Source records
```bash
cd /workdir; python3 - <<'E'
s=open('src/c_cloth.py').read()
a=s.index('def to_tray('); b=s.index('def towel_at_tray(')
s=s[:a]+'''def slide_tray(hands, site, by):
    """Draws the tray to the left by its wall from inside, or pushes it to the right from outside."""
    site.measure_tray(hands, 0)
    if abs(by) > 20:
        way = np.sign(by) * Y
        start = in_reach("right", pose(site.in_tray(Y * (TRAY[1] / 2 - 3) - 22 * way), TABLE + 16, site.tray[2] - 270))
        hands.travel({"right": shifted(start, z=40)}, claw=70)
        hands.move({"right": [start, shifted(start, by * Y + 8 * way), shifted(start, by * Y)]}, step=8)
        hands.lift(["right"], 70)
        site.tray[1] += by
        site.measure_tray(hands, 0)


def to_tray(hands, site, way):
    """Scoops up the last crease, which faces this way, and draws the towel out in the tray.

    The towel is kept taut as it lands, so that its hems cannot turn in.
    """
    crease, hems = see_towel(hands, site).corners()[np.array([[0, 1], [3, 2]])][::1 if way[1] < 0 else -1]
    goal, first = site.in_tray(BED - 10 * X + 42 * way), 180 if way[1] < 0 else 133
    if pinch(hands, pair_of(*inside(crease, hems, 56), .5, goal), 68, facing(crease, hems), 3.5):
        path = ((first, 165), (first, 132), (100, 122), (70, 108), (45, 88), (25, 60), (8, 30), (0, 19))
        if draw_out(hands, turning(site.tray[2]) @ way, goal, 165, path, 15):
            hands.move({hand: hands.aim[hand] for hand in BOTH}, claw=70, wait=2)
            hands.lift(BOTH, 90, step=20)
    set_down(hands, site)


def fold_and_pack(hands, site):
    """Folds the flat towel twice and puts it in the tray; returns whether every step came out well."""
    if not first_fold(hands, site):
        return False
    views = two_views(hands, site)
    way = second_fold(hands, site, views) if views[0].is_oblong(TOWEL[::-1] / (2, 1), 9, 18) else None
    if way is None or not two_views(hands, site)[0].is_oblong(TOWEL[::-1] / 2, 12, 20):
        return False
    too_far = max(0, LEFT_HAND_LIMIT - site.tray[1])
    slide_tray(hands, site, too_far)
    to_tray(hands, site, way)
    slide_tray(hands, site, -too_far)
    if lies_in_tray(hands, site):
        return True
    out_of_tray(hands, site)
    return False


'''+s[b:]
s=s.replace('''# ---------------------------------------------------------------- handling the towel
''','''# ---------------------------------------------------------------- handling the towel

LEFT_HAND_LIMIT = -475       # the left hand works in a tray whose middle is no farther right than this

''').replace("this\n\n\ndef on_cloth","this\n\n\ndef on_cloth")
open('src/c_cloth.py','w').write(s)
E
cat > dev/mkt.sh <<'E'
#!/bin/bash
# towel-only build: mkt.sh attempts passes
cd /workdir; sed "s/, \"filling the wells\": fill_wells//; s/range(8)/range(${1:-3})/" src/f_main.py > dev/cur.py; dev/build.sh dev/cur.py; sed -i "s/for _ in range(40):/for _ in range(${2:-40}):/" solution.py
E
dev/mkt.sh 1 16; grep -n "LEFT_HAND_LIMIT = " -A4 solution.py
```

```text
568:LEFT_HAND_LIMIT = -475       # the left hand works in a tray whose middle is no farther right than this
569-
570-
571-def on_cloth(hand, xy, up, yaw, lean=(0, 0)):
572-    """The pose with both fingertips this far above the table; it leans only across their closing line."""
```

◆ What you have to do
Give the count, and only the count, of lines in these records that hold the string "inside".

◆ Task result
2